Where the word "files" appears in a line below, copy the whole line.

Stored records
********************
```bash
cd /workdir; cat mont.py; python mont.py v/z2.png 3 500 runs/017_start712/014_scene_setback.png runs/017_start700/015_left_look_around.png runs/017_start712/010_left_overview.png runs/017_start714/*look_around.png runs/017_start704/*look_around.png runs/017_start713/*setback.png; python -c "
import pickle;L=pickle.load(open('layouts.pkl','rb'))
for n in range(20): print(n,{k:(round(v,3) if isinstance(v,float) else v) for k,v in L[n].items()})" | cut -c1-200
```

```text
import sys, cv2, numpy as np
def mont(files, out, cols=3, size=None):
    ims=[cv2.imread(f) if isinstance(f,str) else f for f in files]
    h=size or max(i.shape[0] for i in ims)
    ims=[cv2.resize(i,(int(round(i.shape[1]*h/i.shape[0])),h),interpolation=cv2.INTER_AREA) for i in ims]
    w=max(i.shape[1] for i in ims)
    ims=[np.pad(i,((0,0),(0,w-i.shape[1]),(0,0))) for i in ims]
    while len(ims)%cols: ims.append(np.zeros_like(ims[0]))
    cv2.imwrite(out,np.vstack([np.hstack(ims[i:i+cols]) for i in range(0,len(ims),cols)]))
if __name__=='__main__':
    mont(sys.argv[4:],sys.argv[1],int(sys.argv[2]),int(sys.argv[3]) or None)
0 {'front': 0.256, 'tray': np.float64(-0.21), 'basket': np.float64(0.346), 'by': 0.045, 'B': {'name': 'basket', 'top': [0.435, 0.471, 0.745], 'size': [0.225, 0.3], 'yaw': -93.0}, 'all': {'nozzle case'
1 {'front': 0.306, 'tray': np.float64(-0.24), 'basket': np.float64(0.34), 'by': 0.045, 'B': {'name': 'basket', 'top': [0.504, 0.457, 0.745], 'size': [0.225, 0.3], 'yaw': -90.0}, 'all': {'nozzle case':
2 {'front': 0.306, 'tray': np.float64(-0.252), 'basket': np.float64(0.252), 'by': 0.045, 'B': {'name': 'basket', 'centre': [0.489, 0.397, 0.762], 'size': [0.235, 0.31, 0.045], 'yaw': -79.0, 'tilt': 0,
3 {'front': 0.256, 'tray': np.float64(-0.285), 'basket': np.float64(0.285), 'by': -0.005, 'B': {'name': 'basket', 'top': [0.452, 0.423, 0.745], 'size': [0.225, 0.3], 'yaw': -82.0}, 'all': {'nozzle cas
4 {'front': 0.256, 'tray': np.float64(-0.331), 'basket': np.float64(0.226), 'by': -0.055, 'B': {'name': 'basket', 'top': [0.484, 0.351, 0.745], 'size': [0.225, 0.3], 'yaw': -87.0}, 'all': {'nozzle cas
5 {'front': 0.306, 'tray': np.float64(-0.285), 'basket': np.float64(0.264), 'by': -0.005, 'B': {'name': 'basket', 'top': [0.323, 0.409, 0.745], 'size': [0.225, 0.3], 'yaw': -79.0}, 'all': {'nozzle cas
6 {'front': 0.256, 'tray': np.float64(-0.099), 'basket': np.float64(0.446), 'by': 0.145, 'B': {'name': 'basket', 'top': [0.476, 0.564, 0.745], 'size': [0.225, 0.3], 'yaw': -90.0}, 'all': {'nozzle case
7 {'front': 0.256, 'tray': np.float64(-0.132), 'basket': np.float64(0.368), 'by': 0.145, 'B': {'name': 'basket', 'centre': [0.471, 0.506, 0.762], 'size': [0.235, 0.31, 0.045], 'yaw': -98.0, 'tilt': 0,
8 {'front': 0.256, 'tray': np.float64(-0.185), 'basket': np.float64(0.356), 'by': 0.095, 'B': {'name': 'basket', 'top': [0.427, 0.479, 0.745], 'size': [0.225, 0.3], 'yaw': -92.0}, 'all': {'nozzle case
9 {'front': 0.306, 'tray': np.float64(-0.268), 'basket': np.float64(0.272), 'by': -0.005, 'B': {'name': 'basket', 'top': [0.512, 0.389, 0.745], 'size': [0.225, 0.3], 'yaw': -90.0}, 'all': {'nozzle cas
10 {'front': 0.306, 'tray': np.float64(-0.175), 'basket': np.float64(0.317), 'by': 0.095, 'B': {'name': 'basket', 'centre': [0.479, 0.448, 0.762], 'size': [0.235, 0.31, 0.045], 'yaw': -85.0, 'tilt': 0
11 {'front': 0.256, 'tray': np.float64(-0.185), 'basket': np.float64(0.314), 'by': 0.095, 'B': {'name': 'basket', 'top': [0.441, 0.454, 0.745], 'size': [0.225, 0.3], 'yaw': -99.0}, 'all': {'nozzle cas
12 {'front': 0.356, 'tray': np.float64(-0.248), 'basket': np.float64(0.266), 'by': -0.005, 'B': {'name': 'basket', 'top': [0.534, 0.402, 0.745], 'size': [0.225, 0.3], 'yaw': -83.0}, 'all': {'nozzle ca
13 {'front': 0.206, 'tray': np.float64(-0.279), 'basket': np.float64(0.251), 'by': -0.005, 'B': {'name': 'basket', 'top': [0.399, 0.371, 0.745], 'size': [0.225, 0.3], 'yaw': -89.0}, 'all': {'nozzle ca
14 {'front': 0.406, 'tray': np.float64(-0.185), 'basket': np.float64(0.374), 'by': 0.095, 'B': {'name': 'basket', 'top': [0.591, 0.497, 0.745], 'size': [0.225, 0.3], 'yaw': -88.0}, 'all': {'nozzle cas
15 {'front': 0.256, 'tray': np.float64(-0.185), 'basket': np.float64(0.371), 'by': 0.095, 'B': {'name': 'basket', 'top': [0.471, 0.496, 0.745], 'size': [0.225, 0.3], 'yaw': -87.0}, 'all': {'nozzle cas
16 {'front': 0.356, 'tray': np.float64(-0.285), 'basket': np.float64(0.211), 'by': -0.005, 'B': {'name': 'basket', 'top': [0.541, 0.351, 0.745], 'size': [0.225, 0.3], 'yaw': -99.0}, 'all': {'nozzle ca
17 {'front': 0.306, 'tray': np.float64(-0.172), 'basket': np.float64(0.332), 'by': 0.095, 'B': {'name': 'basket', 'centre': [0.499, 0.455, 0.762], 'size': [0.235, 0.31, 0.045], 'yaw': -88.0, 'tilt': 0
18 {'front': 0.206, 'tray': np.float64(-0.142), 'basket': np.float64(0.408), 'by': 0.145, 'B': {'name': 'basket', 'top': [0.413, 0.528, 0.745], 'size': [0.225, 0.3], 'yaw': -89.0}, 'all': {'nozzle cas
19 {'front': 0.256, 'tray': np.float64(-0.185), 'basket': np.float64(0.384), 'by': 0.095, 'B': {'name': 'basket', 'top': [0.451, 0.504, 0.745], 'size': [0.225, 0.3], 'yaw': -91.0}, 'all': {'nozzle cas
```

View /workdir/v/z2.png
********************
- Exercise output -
def mont(files, out, cols=3, size=None):
    ims=[cv2.imread(f) if isinstance(f,str) else f for f in files]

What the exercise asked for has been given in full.